A) Two-choice assay to measure preference for “no protein” sugar meal (10% sucrose; bottom) versus “protein rich” meal (10% sucrose + 10% BSA; top) using fluorescent dyes to distinguish between meals. Dot size represents total meal size in μL of an individual female and preference index was calculated as (% “BSA+Sucrose” meal—% “Sucrose only” meal). n = 6 experimental replicates, 4–14 females per replicate. Each experimental replicate is from an independently-reared cohort with matched groups for each condition. B-D) Meal size for B) combined “sucrose” and “BSA + sucrose” meals; C) “BSA + sucrose” meal only; D) “sucrose” meal only. Data is shown as median with range (n = 6 experimental replicates, 4–14 females per replicate; Kruskal-Wallis with Dunn’s multiple comparisons test; * = p < 0.05, ** = p < 0.01, *** = p < 0.001, **** = p < 0.0001). E) Sugar meal size in a “no choice” assay.

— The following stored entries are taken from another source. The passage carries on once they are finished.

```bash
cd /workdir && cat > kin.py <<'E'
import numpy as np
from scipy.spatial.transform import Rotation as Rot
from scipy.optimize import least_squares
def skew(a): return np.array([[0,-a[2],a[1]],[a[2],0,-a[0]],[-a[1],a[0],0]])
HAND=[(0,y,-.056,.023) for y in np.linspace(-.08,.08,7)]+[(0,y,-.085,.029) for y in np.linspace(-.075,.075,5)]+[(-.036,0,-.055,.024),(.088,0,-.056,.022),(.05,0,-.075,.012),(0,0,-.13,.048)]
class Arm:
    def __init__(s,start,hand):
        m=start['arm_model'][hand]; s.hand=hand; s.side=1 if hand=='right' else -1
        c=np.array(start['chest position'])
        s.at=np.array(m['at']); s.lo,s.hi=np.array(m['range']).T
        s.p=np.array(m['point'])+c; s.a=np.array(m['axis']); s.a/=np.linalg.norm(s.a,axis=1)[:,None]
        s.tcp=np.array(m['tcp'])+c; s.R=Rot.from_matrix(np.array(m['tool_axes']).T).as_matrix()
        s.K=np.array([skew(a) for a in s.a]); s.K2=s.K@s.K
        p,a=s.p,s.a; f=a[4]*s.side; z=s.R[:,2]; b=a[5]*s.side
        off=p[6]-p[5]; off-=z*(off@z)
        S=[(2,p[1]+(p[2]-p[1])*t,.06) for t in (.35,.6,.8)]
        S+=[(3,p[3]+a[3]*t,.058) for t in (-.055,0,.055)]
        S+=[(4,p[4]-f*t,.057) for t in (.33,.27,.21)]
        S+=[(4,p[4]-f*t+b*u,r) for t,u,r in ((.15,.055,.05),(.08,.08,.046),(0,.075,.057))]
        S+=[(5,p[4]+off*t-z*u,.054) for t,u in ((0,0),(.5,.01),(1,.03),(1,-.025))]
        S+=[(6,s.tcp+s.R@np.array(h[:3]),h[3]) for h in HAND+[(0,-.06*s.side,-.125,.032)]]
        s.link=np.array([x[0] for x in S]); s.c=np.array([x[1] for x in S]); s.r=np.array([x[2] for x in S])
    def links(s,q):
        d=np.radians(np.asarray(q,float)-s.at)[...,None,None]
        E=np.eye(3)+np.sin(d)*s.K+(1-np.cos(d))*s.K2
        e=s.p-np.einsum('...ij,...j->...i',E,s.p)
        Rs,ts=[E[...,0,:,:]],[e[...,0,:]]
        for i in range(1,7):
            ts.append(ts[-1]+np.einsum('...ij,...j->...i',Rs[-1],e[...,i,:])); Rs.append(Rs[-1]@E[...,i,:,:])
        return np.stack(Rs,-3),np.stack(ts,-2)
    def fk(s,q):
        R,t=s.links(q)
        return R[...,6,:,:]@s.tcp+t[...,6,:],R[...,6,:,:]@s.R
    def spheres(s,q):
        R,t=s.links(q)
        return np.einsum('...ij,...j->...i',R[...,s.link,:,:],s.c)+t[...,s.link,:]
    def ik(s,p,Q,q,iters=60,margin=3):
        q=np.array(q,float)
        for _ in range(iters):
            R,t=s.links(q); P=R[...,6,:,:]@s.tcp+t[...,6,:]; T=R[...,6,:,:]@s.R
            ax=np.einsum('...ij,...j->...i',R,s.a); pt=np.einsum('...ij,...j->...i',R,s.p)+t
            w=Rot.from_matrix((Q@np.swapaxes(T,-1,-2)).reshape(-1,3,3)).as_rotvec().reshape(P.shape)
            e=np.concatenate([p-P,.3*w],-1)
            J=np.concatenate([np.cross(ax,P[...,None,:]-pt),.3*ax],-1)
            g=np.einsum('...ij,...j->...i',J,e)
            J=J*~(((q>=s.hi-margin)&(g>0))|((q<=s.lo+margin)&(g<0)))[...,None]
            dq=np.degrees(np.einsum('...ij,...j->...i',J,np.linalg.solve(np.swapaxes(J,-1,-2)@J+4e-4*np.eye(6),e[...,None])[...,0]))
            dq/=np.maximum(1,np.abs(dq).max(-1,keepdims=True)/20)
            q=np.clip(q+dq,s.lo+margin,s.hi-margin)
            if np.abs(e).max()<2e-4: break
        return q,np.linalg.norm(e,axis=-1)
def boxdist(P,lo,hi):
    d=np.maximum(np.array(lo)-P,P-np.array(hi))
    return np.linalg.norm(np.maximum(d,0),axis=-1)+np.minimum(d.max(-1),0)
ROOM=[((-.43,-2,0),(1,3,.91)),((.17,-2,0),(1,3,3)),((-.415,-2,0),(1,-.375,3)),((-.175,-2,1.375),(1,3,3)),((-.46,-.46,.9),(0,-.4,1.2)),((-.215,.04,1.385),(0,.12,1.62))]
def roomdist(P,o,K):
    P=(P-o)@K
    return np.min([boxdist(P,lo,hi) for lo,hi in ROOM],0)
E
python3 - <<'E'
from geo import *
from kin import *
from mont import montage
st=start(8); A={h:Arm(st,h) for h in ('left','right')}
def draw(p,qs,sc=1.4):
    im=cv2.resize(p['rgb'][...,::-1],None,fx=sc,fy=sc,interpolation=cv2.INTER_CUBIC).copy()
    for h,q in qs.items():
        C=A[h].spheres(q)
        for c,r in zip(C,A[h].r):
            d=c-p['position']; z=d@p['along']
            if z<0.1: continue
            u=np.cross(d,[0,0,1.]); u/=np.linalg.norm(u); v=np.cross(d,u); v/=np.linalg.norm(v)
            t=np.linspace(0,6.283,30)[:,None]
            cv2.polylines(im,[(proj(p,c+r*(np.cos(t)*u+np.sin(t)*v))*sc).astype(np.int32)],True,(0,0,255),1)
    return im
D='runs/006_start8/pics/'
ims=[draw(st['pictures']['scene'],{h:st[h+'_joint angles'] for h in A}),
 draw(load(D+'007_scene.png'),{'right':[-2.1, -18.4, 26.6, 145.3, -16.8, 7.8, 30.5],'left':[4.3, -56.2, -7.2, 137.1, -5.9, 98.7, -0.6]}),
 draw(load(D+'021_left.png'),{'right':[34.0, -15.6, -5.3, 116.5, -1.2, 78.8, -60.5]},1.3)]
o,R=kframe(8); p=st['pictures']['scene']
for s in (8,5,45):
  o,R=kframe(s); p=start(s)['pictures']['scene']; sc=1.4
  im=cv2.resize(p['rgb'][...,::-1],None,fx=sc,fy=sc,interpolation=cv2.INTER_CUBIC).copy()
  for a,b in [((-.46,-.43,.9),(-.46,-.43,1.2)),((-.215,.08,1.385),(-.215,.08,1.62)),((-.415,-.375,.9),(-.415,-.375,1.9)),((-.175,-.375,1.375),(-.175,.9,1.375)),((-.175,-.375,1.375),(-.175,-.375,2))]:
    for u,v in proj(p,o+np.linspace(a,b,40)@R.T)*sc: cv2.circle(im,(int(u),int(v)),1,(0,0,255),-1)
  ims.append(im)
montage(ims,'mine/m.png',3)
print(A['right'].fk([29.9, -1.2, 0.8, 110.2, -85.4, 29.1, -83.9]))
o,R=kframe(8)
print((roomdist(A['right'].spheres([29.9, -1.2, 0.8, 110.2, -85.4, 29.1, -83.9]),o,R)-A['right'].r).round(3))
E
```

Data is shown as median with range (n = 4–5 experimental replicates, 7–16 females per replicate; Kruskal-Wallis with Dunn’s multiple comparisons test, n.s. = p > 0.05. F) Quantification of body weight per female before and after blood feeding in “no choice” assay. Data is shown as median with range (n = 2 experimental replicates, 14–33 measurements per replicate; Kruskal-Wallis with Dunn’s multiple comparisons test; letters indicate statistically distinct groups p < 0.05). G) Number of eggs laid/total eggs produced per female. Data is shown as mean with SEM (n = 2–5 experimental replicates; n = 13–28 females per replicate; one-way ANOVA with Tukey’s multiple comparisons test; *** = p < 0.001). H) Daily oviposition measured for days 1–14 post blood meal (n = 2 experimental replicates; 21–28 females per replicate).